Cellular therapy is expected to be a potentially volatile approach when it comes to introducing it as part of various immuno-oncology combination treatments, as interactions can be unpredictable. That could make it a difficult approach to pursue in the long-term, particularly when a patient’s own cells are used, which introduces a significant logistical challenge.

The off-the-shelf approach that Fate and Memorial Sloan Kettering are pursuing is already being employed by various companies including Pfizer ($PFE) and Kite Therapeutics ($KITE).

“Engineering therapeutic attributes into pluripotent cell lines, such as antigen specificity, lack of alloreactivity, enhanced persistence and histocompatibility, is a breakthrough approach to renewably generate potent T-cell immunotherapies,” said Dr.

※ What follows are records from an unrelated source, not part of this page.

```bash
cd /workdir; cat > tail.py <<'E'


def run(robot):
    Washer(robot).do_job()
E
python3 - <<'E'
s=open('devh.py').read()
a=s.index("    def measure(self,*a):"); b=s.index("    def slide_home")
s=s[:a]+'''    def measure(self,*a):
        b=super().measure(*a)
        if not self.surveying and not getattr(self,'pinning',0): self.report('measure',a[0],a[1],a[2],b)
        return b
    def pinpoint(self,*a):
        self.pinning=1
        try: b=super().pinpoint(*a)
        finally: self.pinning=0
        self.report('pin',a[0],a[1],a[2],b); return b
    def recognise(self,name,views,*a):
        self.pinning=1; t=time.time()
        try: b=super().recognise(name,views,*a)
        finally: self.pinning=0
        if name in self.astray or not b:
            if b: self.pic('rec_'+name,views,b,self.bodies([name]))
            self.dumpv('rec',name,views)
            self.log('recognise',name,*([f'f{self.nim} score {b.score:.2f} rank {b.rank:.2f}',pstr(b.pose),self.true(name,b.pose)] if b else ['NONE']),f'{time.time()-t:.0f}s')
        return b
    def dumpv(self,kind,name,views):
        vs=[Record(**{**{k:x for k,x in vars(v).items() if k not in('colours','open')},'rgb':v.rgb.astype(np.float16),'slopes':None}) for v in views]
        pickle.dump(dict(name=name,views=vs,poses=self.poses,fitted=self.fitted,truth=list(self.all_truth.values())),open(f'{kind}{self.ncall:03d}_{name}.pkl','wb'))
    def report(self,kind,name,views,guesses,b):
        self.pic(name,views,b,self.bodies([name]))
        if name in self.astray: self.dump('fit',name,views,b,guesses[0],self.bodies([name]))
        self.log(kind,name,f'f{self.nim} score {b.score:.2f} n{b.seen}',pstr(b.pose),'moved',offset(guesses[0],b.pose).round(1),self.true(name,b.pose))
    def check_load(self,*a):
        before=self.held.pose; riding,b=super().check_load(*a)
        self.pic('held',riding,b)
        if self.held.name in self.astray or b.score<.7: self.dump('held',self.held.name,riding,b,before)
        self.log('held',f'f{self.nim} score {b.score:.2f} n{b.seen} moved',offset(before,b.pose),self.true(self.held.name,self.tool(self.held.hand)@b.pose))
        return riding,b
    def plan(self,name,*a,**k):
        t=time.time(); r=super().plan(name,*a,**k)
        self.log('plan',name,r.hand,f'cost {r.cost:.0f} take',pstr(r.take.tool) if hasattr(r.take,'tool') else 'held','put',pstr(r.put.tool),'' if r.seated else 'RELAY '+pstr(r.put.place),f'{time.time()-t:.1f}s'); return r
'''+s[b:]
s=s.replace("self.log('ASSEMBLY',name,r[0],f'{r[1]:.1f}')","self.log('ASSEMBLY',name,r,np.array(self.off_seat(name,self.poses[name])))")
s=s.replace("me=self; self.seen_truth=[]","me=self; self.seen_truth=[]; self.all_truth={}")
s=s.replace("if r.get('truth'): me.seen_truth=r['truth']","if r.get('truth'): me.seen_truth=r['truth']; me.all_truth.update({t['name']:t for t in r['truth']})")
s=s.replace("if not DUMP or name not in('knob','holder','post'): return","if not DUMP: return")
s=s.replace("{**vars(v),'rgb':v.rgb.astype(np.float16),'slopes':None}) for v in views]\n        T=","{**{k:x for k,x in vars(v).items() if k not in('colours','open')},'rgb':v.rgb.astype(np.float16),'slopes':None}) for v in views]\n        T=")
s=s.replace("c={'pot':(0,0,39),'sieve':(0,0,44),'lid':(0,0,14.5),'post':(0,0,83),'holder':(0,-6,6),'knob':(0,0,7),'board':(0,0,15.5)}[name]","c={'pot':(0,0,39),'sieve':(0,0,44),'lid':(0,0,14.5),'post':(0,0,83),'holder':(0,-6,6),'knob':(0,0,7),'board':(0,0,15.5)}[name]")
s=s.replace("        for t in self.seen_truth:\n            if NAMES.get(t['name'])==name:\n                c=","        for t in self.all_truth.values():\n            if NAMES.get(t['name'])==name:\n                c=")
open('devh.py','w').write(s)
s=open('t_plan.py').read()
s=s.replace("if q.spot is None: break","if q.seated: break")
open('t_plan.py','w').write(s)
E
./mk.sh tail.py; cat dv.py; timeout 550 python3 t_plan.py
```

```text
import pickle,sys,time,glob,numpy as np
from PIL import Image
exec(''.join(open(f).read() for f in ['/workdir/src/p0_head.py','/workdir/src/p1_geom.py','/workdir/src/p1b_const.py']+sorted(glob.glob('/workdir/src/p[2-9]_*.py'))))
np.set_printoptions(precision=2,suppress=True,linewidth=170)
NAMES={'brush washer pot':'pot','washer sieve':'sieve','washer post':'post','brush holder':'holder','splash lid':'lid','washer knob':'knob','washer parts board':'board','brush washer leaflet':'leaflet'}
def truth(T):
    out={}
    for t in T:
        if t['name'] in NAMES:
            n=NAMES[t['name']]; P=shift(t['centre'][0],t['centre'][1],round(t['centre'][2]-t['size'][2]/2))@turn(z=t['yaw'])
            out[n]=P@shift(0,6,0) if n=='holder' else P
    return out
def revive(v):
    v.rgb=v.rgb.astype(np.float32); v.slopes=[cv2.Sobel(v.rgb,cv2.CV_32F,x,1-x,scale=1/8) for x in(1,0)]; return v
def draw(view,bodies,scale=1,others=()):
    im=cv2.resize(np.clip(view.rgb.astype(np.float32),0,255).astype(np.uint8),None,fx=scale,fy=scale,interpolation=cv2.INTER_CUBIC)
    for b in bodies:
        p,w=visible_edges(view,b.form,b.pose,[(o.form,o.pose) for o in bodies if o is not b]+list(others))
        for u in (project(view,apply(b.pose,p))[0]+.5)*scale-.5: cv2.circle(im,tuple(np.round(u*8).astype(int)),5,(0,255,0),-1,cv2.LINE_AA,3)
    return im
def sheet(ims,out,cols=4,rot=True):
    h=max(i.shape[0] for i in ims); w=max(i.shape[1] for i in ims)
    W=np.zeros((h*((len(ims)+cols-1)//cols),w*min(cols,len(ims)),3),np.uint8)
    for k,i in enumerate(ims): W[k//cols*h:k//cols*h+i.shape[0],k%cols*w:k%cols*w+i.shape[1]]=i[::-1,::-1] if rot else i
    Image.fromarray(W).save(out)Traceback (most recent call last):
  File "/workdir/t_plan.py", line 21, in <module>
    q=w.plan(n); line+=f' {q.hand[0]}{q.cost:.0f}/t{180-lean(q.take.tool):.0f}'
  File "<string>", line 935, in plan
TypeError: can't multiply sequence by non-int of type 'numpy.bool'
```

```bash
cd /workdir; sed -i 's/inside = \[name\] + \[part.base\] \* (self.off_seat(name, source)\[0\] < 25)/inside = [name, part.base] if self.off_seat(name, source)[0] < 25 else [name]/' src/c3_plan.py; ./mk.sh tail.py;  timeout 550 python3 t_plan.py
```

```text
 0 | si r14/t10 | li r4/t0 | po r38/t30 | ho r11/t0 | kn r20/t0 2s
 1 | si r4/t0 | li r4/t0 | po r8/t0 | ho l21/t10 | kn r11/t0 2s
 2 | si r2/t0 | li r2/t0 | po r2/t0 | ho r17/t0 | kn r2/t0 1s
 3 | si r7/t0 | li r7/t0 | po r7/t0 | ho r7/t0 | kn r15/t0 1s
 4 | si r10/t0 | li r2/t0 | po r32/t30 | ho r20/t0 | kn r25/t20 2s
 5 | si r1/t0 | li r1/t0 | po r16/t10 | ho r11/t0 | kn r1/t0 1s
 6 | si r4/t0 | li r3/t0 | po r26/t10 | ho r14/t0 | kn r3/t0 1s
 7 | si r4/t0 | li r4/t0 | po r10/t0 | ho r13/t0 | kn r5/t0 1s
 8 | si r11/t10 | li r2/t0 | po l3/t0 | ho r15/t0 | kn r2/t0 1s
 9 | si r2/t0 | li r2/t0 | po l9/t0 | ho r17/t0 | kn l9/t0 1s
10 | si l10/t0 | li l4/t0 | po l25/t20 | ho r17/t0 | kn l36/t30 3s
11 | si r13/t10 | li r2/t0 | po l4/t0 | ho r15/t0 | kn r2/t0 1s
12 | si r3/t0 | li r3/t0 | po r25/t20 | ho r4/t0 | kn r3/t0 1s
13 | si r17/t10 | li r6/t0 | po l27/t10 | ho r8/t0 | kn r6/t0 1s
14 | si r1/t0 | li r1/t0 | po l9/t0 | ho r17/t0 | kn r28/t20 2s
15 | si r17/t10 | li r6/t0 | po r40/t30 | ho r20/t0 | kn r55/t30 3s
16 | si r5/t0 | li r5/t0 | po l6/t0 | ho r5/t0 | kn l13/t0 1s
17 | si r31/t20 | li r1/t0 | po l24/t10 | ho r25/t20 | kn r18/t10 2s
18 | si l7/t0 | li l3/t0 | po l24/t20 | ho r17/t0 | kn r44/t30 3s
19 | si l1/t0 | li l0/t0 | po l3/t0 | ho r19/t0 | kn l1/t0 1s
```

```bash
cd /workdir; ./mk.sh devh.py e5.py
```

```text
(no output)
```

Michel Sadelain, director of the Center for Cell Engineering and the Stephen and Barbara Friedman Chair at Memorial Sloan Kettering Cancer Center, in the statement. “This unique approach offers the prospect for off-the-shelf delivery of T-cell immunotherapies with enhanced safety and therapeutic potential at the scale necessary to serve significant numbers of patients.”

Fate was up a bit on news of the deal, but its share price is less than half of what it was when it first went public almost three years ago. It has a minuscule valuation of less than $75 million and its largest shareholder, when last reported at the end of June, was still a venture investor: Polaris Venture Partners, which held nearly 9%.